He took off down the sidewalk on short legs that nevertheless took him swiftly away from his father. “See you later, Marie.” Ben hurried after his child.
Tony directed Ben in the proper procedure for checking Isabel’s mail. Ben opened the metal box and Tony tugged the pile of letters and magazines out. He dropped half the letters and then he helped Ben pick them up. At last they headed back, no stops this time, to deliver the mail.

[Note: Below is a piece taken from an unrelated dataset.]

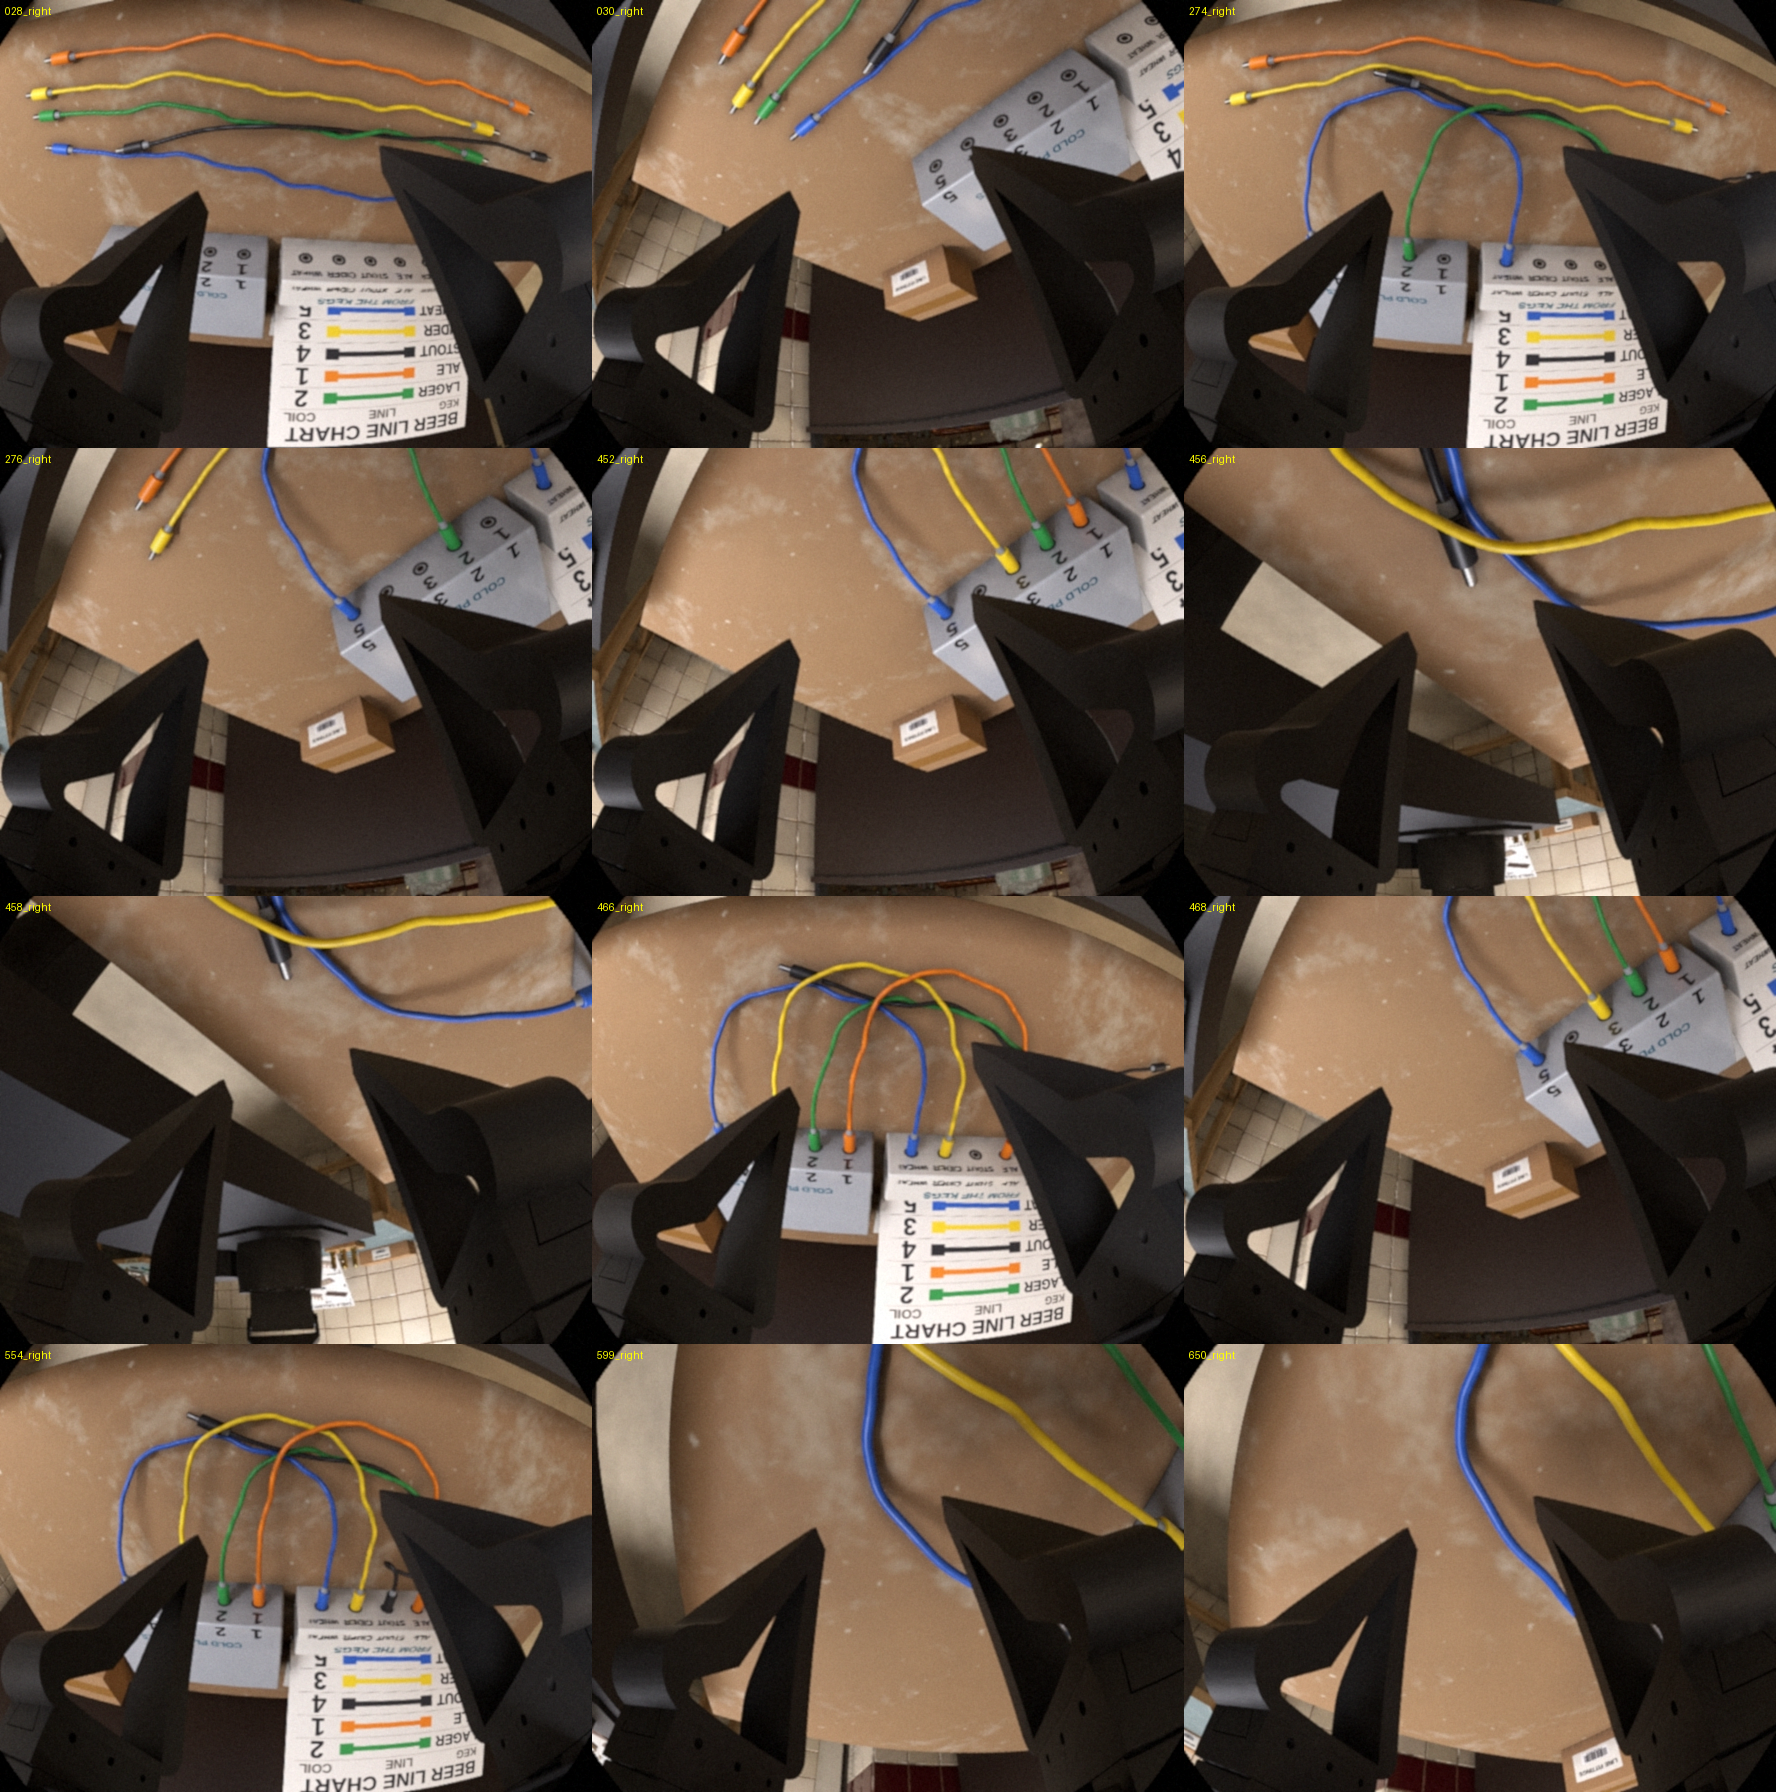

All the while, Ben felt as if there were holes in him. Isabel had said he didn’t sound like himself. He wasn’t acting like himself, either. He nodded at Tony’s jabbering and smiled when his son required it, but memories of Faith kicked him in the head. And his strange reaction to Isabel only added to the bruises.

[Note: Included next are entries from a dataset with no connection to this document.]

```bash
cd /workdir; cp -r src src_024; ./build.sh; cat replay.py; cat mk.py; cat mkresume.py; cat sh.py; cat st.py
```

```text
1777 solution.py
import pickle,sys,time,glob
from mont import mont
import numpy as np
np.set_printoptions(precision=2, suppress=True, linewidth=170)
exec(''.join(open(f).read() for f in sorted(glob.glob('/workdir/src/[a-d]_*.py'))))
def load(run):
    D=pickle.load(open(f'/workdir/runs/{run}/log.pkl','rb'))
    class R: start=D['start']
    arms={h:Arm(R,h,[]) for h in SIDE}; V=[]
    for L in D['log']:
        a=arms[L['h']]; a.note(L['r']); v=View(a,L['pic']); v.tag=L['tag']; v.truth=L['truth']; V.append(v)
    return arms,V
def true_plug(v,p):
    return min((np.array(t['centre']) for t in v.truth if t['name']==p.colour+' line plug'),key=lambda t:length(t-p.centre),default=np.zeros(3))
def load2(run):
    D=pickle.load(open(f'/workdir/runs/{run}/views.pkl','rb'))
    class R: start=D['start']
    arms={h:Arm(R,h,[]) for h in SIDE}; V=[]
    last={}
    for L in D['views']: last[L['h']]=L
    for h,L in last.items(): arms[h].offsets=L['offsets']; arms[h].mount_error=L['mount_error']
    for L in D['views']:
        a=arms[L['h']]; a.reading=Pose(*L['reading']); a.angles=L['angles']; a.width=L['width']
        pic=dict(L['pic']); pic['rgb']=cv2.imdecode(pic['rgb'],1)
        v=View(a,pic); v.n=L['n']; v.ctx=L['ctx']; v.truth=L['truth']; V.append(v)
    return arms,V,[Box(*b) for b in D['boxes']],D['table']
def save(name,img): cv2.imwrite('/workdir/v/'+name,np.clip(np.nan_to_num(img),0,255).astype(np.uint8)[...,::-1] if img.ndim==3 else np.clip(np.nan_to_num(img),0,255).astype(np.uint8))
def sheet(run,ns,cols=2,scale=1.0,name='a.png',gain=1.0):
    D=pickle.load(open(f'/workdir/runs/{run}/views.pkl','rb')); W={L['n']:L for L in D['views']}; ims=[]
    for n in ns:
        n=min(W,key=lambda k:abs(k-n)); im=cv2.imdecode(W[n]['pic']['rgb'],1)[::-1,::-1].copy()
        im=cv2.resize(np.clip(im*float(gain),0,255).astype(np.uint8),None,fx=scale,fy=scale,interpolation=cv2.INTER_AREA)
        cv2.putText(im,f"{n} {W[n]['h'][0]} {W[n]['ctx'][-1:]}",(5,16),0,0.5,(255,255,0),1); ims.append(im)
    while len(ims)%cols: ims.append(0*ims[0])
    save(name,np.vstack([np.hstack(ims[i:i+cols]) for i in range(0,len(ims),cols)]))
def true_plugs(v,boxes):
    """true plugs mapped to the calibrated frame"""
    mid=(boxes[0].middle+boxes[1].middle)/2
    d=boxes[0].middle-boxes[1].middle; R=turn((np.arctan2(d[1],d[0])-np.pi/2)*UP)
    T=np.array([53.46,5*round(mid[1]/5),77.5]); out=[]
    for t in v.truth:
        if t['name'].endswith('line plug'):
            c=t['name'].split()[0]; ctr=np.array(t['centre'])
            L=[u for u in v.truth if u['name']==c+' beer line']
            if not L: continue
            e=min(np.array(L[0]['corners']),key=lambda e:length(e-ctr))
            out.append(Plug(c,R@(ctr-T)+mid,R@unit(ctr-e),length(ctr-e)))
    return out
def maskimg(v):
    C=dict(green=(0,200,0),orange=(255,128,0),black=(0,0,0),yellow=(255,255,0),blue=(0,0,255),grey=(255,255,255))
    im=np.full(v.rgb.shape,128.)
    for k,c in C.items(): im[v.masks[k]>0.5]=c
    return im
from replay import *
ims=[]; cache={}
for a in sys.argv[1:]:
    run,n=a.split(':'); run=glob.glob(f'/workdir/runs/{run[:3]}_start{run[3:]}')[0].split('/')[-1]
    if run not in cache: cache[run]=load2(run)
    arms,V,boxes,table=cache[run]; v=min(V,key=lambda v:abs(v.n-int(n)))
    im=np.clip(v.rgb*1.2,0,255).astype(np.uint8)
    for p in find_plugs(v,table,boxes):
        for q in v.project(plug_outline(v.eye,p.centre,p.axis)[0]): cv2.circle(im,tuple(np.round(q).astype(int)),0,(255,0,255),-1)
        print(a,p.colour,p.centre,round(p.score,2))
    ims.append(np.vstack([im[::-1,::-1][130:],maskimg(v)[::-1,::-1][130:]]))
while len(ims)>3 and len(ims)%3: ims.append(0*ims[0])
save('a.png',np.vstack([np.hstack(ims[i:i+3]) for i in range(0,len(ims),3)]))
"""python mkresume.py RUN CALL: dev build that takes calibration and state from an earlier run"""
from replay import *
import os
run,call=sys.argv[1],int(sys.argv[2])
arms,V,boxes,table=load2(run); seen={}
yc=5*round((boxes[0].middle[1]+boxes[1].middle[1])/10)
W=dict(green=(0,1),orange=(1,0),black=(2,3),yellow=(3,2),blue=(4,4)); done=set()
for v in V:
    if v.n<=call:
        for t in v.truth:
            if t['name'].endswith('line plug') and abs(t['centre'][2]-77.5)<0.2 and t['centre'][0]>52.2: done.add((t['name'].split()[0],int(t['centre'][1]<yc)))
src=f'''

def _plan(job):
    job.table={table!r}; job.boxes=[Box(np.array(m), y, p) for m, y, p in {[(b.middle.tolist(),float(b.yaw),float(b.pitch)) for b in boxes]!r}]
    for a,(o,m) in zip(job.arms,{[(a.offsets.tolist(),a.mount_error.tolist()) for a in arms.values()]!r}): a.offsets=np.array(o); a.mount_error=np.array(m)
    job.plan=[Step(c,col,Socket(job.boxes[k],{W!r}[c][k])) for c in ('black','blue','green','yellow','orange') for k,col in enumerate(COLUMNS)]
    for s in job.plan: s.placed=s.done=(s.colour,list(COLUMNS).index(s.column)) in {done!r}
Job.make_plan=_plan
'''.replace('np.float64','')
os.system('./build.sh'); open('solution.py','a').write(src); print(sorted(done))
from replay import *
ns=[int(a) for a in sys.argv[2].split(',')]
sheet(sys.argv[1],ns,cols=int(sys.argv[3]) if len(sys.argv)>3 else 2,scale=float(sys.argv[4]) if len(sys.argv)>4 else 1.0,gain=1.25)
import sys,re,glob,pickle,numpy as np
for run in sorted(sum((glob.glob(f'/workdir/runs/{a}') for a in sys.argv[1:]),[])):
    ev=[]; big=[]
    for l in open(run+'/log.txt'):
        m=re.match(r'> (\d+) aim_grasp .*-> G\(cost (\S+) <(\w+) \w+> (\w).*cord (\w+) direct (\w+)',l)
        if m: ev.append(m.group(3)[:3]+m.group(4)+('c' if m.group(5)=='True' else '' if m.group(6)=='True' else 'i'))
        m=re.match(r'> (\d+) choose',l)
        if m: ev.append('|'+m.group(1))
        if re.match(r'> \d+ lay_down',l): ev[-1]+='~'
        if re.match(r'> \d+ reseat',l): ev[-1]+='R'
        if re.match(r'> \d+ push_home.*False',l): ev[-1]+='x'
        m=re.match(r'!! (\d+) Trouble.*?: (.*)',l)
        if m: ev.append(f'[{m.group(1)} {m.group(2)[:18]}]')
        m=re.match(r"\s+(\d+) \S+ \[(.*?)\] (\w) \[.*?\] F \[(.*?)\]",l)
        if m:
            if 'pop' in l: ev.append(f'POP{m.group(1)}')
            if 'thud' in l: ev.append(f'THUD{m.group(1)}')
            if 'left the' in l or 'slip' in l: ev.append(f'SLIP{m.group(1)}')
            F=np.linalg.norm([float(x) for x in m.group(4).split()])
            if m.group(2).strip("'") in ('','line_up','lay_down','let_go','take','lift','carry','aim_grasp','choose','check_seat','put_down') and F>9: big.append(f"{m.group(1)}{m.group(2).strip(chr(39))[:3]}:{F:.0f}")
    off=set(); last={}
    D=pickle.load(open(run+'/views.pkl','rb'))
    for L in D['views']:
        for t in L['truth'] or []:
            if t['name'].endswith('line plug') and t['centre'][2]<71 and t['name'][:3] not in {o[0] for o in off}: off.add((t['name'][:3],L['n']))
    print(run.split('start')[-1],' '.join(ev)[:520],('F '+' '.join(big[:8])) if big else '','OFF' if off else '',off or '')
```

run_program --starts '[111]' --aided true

She’d been his friend. Nothing more. He wasn’t a man who’d ever cheated on his wife. He’d never lied to Faith. He’d loved her once, respected her, believed she and Tony were his future.
By the time he and Tony reached Isabel’s door, he was fighting angry tears no man would let himself cry.
“Weel?” Tony asked for his uncle as Ben turned the doorknob.
Ben cringed. Naturally, Tony missed Will, but the other man’s name on his son’s lips terrified Ben. At any moment, if Isabel chose her parents over him, Amelia and George could tear Tony out of his arms, and he might have no recourse.
“Sorry, buddy.” Ben lifted him as he opened the door and then shut it and turned the lock. “Will’s not here.”
“Mom?” Isabel came out of the dining room, her cell phone to her ear. “You’re making a brisket?” She smiled at Tony but looked mystified. “You only ate breakfast a couple of hours ago.” Her mother’s grief-fueled vitality confused her. “What?” Her surprise stopped him. “A letter came,” she said, her voice fading. “From Will? No, don’t open it. I don’t want to hear—”
The phone hit the floor.
CHAPTER FIVE
BEN SET TONY DOWN and then hurried to Isabel’s side. She leaned into him, instinct making them close again. He’d never seen her willingly lean on anyone. Not even Will.
“My mom.” She pointed her finger at the floor. She was shaking head to toe. He held on while he picked up the phone.
“Amelia?” he said.
“Ben, what’s wrong with Isabel?” Amelia sounded terrified.
“Nothing,” he said. “She dropped the phone.”
Isabel covered the phone’s speaker. “I gave my office your address because I wasn’t sure I’d be able to get inside this house.”
“But how did Will get the Middleburg address?”
She tugged his arm, impatience in her clenched fingers. “I gave it to him. I expected divorce papers.” She said “divorce” matter-of-factly, but her panic was contagious. “We have to stop my mom from reading that letter. He may have said something about Tony.”
He searched for his son, who’d returned to the drum.
“Give me the phone, Ben. She’ll open it.”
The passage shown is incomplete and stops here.